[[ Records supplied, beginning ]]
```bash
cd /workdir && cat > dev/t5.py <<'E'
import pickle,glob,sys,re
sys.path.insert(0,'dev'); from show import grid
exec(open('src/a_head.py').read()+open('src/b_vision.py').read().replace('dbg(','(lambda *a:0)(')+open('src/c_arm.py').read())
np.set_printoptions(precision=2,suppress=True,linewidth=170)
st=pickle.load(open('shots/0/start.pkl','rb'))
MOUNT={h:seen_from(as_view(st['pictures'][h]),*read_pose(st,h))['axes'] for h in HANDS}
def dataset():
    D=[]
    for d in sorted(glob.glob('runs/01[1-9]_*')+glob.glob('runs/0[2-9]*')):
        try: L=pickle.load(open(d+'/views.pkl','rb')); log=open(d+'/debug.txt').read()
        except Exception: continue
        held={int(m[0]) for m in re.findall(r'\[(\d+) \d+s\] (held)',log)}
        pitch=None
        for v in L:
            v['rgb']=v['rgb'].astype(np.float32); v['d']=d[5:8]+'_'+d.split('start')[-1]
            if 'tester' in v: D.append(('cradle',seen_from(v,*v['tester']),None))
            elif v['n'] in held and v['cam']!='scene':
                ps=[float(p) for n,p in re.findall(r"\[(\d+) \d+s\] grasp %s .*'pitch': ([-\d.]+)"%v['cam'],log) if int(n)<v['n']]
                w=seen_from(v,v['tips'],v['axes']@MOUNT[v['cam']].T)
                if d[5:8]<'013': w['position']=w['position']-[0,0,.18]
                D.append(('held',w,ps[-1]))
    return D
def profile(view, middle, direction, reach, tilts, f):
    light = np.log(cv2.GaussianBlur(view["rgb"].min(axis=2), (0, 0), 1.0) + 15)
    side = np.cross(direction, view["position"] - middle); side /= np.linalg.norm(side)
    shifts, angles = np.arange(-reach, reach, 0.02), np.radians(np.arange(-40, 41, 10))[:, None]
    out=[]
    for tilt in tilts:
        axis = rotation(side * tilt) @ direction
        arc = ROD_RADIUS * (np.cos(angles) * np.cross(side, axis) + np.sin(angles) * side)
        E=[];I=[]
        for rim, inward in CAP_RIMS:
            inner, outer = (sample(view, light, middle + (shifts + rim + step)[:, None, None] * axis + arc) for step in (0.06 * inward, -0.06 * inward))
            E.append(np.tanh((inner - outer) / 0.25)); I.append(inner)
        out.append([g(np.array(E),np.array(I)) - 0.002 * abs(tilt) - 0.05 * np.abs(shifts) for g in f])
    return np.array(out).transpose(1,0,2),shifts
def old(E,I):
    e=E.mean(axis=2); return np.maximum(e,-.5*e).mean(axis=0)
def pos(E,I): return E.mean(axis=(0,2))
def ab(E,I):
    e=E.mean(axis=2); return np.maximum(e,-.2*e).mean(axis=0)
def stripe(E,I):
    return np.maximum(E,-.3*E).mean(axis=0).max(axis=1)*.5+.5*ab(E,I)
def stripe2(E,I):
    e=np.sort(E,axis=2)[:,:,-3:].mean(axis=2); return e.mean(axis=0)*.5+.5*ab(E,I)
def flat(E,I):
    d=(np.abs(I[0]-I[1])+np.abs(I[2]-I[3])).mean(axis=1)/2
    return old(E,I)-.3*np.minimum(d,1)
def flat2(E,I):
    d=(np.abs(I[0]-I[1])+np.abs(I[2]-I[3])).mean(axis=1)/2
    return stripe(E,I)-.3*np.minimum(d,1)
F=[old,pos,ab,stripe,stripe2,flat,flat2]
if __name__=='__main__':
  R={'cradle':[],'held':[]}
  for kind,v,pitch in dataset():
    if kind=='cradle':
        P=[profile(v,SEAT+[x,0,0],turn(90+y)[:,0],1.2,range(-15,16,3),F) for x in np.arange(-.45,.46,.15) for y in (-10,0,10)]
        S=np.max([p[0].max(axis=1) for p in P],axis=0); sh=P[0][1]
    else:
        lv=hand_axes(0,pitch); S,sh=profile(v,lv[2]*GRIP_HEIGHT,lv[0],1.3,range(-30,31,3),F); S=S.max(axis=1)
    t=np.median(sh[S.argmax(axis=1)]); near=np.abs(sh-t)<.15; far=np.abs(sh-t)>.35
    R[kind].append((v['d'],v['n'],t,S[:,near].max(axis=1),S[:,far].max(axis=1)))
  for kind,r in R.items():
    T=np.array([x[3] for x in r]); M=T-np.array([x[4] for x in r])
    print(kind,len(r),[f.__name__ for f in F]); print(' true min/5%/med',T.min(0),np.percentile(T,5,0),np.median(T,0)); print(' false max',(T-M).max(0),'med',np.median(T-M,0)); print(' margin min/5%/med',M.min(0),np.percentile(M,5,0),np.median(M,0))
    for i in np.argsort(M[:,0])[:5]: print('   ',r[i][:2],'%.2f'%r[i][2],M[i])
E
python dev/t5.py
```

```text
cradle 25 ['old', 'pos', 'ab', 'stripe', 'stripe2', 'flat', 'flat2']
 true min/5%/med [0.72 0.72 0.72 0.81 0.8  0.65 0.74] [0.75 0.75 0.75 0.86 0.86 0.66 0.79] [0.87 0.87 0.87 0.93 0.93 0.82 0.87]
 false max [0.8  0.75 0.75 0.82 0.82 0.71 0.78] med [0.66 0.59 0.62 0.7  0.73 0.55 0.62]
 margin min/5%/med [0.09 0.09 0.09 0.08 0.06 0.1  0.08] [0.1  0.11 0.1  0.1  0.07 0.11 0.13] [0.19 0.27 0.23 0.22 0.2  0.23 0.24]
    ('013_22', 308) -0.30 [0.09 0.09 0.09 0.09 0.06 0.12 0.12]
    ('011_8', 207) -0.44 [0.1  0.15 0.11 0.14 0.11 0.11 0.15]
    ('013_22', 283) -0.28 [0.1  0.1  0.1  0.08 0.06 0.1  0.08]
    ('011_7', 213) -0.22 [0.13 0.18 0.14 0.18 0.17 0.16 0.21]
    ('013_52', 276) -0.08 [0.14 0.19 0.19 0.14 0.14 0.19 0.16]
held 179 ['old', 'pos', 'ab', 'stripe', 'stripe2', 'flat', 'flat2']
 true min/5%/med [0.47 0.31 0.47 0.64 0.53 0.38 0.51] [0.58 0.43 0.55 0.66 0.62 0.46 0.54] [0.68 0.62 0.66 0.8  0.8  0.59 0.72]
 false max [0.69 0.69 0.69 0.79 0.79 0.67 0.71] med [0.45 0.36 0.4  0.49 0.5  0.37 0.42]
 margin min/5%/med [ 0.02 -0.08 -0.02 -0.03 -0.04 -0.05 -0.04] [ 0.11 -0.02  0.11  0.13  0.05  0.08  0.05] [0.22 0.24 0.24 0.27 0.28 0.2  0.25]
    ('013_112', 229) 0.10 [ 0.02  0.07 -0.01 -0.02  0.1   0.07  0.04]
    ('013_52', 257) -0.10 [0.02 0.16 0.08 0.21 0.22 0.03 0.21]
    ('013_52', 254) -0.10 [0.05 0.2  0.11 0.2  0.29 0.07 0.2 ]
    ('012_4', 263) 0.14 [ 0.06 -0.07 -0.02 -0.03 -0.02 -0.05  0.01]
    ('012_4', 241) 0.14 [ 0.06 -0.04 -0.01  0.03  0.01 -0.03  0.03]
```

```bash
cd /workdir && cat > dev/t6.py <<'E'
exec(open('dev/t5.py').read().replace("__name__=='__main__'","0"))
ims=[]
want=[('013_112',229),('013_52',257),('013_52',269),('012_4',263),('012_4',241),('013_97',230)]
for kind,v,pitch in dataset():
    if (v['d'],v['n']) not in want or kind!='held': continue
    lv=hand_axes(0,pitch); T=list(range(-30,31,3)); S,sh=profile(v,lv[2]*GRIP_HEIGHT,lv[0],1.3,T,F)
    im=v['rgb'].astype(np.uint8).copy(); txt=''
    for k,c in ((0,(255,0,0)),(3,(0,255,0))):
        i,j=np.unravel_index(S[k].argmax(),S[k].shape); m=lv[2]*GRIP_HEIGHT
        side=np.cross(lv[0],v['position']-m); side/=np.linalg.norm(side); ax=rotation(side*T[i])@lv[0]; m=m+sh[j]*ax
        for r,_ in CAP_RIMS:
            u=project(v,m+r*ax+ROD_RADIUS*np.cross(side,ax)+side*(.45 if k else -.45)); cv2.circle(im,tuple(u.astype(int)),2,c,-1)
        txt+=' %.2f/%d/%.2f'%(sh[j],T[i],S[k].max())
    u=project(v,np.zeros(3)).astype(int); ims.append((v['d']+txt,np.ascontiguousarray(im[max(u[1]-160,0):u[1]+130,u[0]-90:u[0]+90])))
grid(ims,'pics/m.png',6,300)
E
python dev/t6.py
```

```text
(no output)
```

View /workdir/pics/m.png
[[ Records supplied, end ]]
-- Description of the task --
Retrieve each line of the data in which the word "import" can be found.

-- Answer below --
import pickle,glob,sys,re
sys.path.insert(0,'dev'); from show import grid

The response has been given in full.